Monday, February 8, 2010

School days....


Took a mental health day today and didn't go to any classes. I know I'm going to pay dearly for that, but I just didn't want to sit through lectures and such today. I was tired.

I should have used the time to take a nap before work, but I didn't. Instead I watched youtube interviews.



So calories for today.

Breakfast:
Peaches 'n cream oatmeal (130)

Lunch:
Tofu Miso Soup (35)
Coffee w/creamer (95 calories estimate. I had the coffee before I decided to skip class because I was out of diet soda and needed some caffeine =/)

Dinner:
Hamburger 'n Fries Pot Pie (340)

Grand Total: 570 calories!



That was one of my lowest days so far! I'm never really hungry at this point. I am finding though that I keep WANTING food more. Grrrr It's a damn good thing I got out of Pizza today. It was just one of those days where I would have had trouble stopping myself from eating EVERYTHING I ordered. I am sad that I missed the booze though. =/

I feel like I'm starting to fight against the current now, and I don't like it! I REALLY want to keep this weight loss up! When eating like this is habit again, I will be doing better. They say it takes 30 days to make a habit, so I should be doing better by approx. the 27th of this month. That can't come soon enough.

I keep wondering how much I'll lose. It's on my mind constantly. I need to get past that before my grades start slipping. I can NOT afford another bad semester.

Well, guess that's about it.
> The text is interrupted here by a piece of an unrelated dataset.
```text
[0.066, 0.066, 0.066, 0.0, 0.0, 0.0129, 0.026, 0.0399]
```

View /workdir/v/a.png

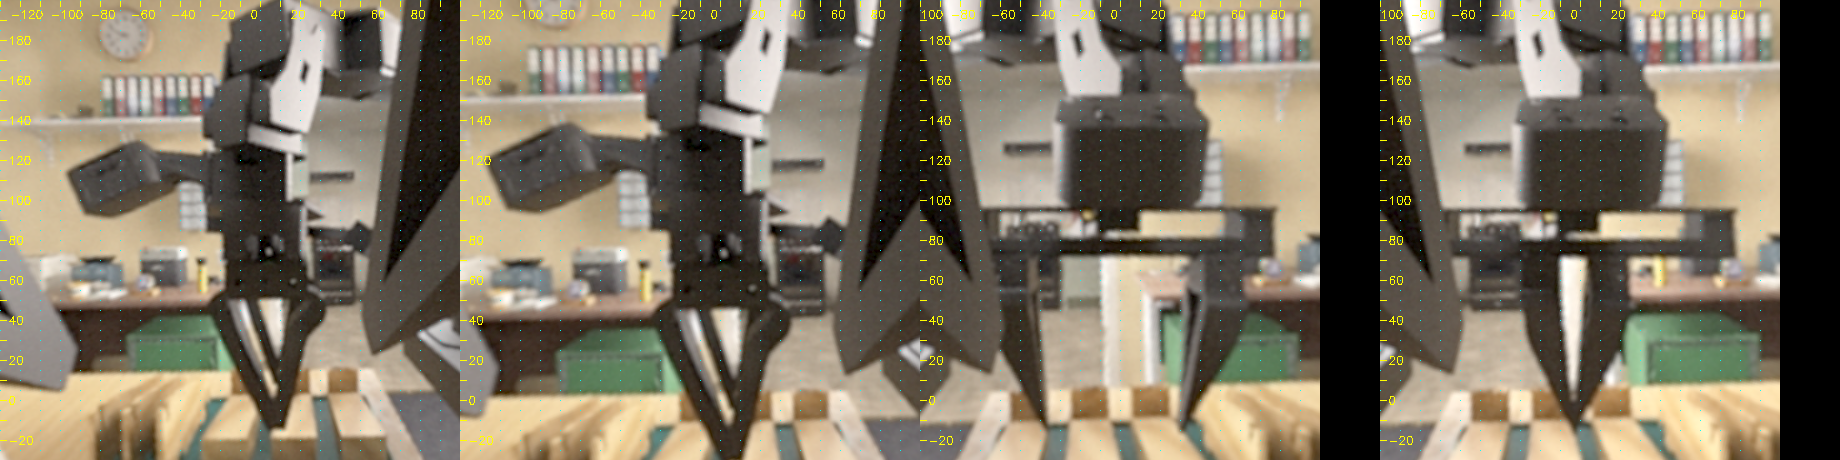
I'm prolly heading to bed early again tonight, so see you all in the morning =)

~Wendy

1 comment:

  1. Keep it up! Stay focused!! You can do it!!! It's ALLLLLLLL going to be worth it when you are skinny and gorgeous! Keep your eye on the prize! : ) If you ever find yourself wanting food like really really bad call a friend and talk to her or go to flickr and look at thinspo pictures, anything to get your mind off of it and it will eventually pass. Just wait it out! xoxo!